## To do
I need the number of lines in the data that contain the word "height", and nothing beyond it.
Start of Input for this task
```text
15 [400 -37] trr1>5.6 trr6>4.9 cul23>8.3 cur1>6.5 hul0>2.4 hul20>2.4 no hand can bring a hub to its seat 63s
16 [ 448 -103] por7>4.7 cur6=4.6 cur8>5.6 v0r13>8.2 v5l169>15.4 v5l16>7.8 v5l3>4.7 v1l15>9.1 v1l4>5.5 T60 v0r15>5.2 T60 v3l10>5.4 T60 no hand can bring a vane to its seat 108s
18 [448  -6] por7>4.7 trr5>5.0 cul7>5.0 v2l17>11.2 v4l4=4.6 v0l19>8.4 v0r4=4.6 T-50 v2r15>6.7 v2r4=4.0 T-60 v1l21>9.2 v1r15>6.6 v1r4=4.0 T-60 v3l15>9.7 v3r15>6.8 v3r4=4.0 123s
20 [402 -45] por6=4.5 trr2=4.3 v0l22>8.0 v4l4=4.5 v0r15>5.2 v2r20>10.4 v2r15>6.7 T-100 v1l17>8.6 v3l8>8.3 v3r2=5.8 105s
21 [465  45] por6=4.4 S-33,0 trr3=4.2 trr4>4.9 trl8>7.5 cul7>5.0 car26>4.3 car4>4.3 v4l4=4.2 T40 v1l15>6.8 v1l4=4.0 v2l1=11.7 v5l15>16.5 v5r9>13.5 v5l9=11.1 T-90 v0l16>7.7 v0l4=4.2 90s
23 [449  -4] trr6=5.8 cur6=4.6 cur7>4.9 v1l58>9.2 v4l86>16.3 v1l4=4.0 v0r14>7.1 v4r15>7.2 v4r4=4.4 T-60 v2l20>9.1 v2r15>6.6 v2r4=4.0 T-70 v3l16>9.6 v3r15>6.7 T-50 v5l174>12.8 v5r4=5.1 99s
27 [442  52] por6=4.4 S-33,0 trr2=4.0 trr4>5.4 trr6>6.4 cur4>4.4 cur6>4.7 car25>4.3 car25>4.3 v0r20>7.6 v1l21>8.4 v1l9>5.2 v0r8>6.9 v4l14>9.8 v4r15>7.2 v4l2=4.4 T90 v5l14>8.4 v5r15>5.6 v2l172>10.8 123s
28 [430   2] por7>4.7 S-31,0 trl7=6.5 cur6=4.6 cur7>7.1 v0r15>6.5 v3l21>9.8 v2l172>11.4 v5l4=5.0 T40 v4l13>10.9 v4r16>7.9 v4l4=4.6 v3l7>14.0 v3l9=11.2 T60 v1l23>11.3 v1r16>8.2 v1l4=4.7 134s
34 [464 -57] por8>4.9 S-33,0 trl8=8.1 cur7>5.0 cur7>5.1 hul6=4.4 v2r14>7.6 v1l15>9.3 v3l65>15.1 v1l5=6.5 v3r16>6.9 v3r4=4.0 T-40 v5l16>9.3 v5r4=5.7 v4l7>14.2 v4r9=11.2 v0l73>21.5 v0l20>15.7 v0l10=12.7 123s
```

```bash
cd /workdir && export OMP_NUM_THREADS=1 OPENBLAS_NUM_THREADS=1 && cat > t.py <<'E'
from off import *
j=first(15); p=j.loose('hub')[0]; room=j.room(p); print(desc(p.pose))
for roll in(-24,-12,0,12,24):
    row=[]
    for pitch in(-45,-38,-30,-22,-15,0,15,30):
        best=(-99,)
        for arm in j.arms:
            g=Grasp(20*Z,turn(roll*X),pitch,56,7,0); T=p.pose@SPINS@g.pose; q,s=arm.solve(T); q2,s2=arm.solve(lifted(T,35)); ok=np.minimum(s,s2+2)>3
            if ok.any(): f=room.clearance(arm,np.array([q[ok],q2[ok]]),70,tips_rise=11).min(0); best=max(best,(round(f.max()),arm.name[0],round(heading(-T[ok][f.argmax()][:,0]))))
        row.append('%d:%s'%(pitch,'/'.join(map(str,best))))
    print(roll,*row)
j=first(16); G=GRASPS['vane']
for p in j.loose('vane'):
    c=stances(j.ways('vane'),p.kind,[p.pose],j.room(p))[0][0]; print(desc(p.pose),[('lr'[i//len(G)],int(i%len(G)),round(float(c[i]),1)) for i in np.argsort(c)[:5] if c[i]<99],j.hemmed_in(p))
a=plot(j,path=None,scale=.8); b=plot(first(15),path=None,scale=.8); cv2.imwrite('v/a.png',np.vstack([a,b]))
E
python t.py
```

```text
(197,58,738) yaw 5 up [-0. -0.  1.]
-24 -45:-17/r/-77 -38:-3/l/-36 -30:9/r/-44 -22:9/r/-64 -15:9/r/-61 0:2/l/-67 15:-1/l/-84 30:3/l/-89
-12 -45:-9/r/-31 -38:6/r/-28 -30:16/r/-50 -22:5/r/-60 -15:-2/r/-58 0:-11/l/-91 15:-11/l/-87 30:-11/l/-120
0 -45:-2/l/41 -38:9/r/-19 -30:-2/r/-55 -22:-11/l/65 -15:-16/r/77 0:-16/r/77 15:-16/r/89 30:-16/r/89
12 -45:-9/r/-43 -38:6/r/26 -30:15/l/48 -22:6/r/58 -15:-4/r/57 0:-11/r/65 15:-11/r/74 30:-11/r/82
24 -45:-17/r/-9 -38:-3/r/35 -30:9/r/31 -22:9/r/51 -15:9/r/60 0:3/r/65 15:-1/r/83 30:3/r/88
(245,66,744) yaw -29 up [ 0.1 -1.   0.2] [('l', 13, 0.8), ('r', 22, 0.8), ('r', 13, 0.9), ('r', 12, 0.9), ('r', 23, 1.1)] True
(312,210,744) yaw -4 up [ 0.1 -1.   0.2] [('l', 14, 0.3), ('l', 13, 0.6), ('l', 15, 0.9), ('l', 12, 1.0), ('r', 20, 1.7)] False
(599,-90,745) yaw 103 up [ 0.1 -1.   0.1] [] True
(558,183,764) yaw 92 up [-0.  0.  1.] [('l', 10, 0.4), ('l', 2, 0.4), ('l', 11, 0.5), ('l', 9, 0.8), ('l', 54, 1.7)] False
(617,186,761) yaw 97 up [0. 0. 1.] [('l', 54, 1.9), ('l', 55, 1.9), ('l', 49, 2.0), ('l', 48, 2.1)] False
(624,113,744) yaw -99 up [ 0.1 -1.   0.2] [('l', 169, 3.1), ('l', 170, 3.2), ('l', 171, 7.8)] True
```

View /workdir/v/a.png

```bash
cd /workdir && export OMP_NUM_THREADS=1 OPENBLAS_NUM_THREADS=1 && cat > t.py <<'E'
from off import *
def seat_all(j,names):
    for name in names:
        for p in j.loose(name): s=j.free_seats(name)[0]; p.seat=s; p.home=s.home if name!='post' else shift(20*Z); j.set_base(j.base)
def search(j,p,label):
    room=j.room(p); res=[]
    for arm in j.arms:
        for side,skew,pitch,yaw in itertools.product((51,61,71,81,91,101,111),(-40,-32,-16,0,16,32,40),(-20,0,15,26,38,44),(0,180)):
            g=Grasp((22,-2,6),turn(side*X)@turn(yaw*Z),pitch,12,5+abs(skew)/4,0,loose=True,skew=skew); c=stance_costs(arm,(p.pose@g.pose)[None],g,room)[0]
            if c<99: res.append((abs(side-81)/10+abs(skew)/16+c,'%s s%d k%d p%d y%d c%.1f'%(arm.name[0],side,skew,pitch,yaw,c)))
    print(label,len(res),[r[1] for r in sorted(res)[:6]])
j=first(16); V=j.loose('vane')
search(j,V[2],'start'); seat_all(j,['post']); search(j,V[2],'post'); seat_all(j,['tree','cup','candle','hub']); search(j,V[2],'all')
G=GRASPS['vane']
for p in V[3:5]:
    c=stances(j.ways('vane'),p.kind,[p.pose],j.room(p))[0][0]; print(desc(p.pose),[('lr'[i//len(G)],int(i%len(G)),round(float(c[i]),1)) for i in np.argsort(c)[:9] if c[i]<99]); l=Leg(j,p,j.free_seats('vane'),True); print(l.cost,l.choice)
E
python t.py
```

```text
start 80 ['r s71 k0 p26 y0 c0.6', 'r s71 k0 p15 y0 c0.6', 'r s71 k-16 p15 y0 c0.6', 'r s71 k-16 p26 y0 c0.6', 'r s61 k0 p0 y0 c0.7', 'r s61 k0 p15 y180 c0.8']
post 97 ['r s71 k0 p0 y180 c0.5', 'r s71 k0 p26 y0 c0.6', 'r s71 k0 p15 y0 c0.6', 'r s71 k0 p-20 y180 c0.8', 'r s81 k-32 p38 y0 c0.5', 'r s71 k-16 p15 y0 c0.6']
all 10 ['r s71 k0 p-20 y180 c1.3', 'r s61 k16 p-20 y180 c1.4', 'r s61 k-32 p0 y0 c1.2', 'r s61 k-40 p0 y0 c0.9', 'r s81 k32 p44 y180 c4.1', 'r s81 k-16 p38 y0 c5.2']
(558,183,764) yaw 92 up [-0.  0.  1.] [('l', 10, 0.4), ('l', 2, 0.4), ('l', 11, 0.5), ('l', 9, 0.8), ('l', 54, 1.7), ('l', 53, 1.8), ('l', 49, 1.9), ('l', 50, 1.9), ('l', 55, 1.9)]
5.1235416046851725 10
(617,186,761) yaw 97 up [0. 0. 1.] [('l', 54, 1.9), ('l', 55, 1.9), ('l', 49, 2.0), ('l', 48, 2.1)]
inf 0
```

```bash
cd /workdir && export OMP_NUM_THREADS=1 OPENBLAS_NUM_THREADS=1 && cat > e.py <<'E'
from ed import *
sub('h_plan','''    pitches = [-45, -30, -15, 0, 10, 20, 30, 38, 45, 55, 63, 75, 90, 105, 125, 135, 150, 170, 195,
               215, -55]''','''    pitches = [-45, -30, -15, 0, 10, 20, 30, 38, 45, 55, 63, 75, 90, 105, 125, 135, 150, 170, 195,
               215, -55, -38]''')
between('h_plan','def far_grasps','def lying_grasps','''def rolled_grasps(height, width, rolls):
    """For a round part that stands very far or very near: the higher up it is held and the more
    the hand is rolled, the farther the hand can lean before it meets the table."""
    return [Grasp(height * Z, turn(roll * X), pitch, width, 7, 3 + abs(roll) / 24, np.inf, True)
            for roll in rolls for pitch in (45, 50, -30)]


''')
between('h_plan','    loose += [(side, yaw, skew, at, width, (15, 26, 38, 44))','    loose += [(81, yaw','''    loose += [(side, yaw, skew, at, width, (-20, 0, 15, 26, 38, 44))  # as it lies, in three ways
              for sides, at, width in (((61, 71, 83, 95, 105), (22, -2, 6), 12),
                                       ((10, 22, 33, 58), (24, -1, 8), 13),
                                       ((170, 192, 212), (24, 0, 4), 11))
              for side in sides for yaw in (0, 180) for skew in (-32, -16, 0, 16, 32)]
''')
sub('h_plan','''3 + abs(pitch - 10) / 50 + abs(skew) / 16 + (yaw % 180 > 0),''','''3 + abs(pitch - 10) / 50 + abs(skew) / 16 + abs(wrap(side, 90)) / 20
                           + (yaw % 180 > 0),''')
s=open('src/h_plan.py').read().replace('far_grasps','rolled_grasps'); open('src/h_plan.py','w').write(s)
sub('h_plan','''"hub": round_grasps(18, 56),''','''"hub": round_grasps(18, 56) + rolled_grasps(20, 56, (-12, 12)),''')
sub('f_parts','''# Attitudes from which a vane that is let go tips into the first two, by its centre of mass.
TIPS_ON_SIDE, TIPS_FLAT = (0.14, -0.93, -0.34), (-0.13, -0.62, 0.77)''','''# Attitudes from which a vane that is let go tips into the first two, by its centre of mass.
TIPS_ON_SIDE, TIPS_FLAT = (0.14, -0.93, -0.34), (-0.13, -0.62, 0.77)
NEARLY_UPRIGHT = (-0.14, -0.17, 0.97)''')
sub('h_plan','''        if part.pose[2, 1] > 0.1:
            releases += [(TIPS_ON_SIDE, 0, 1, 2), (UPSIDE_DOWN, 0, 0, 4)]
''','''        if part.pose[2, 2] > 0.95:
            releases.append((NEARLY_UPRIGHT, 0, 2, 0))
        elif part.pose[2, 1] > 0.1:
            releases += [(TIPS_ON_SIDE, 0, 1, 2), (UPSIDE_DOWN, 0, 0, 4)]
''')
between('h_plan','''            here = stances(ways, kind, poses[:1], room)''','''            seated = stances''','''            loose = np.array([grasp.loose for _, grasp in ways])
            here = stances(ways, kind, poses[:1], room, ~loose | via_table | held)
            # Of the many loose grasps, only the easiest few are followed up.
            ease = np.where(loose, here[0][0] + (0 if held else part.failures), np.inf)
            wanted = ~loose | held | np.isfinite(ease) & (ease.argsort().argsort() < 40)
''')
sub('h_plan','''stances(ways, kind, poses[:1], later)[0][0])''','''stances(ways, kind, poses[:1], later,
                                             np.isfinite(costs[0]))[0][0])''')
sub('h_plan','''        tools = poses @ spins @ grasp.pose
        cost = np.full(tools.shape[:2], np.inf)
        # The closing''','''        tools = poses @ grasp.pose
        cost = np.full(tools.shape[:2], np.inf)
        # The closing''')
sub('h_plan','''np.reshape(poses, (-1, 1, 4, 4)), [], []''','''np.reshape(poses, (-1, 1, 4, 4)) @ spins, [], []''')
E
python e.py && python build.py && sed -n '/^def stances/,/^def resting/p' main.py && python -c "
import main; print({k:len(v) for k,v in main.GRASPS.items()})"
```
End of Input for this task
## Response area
2